CHICAGO — An intensive smoking cessation intervention that starts while patients are hospitalized for an acute cardiac event is not merely highly cost effective, it is actually cost saving, Robyn Kondrack, Pharm.D., reported at the annual meeting of the American College of Cardiology.
Indeed, the mean cost-effectiveness ratio of providing a 3-month intensive smoking cessation intervention (SCI) to hospitalized smokers in a 209-patient randomized controlled trial was $1,443 per year of life gained, according to Dr. Kondrack of Creighton University, Omaha, Neb.
The total direct cost of medical care during 5 years of prospective follow-up in the SCI arm of the study was $872,376, including nearly $250,000 for the smoking cessation program itself, compared with $1,025,000 in patients randomized to usual care. The major driver of the more than $150,000 in cost savings in the SCI group was their reduced hospital costs over the 5-year period.

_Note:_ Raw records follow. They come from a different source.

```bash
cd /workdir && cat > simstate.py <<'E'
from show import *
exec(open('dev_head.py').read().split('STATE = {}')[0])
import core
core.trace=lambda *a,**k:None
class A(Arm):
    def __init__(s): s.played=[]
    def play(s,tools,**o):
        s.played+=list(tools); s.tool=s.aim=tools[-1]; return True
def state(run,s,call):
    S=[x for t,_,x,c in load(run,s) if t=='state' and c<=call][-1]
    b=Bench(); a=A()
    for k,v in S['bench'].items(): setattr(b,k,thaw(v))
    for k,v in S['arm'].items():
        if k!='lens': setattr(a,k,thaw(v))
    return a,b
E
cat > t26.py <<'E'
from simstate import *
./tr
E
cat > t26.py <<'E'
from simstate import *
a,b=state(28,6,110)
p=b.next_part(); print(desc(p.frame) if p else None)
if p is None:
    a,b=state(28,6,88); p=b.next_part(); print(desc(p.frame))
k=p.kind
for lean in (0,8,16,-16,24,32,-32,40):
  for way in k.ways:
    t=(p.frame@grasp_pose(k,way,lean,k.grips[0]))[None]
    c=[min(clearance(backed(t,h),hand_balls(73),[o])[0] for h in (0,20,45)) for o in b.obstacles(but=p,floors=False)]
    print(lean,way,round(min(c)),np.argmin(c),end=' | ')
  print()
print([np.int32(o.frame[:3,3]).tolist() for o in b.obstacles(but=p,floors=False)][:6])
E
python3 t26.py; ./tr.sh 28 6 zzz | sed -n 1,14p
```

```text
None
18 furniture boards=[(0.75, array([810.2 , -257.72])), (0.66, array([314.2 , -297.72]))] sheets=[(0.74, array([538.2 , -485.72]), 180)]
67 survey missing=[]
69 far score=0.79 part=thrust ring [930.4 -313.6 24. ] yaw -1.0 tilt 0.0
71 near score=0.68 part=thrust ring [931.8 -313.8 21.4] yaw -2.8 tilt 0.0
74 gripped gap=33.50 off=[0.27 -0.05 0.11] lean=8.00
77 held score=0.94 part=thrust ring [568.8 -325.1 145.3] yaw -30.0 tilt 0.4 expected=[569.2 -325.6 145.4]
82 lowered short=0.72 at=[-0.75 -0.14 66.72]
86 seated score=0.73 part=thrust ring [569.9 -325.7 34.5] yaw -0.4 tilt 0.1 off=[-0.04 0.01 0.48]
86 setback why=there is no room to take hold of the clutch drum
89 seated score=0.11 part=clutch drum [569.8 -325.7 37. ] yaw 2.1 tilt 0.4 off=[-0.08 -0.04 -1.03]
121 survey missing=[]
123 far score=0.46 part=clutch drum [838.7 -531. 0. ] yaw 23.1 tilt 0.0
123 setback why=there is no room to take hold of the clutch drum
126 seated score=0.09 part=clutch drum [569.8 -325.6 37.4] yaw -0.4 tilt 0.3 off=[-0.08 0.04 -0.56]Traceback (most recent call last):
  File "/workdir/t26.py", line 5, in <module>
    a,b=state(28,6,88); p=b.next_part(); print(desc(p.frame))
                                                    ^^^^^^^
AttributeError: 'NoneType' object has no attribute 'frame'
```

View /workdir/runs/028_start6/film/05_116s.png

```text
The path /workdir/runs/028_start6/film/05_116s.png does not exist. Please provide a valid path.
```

Dr. Kondrack's cost analysis was a follow-up to last year's initial report on the Creighton University randomized trial, which showed a 2-year all-cause mortality of 2.8% in the intensive SCI group compared with 12.0% in the usual care controls, a 77% relative risk reduction. Twenty-five patients in the SCI group were hospitalized during the first 2 years of follow-up, as were 41 controls, for a 44% relative risk reduction (Chest 2007;131:446-52).
The investigators said although the 16 prior randomized controlled trials of SCIs in hospitalized smokers published since 1985 had clearly established that such programs result in higher smoking abstinence rates than usual care, theirs was the first to demonstrate reduced morbidity and mortality in response to an SCI.
All participants in the Nebraska study were smokers hospitalized in a coronary care unit for an acute cardiac syndrome or acute decompensated heart failure. All received a 30-minute inpatient smoking cessation counseling session; the usual-care group also received printed educational materials before discharge.
The structured SCI consisted of a minimum of 12 weekly behavior modification sessions with a counselor who has expertise in nicotine addiction, along with individualized pharmacotherapy—bupropion (Wellbutrin) and/or nicotine replacement therapy—provided at no cost to the patient. Seventy-five percent of patients in the SCI utilized the adjuvant pharmacotherapy, as did just 17% in the usual care group.
The biochemically confirmed continuous smoking abstinence rate at 2 years was 33% in the SCI group, compared with 9% with usual care.
The number-needed-to-treat using the intensive SCI to prevent one additional death during 2 years was 11. The results suggest smoking cessation may be the most effective secondary prevention measure available to smokers with cardiovascular disease—more effective than statins, antiplatelet agents, or other drugs considered standard therapy.
In an ACP Journal Club commentary on the Creighton trial, Dr. Charles J. Bentz of Providence St. Vincent Medical Center, in Portland, Ore., called it a landmark study (ACP J Club 2007;147:3).
Only 14 states cover outpatient smoking cessation counseling for all Medicaid recipients, and only Oregon covers all forms of counseling and medication, he noted, adding that the study “should serve as a call to all payers, public and private, to reevaluate their coverage for intensive tobacco cessation interventions.”
Dr. Kondrack noted that roughly three-quarters of the cost of the intensive SCI program was for personnel, with another 18% going for office and pharmaceutical supplies.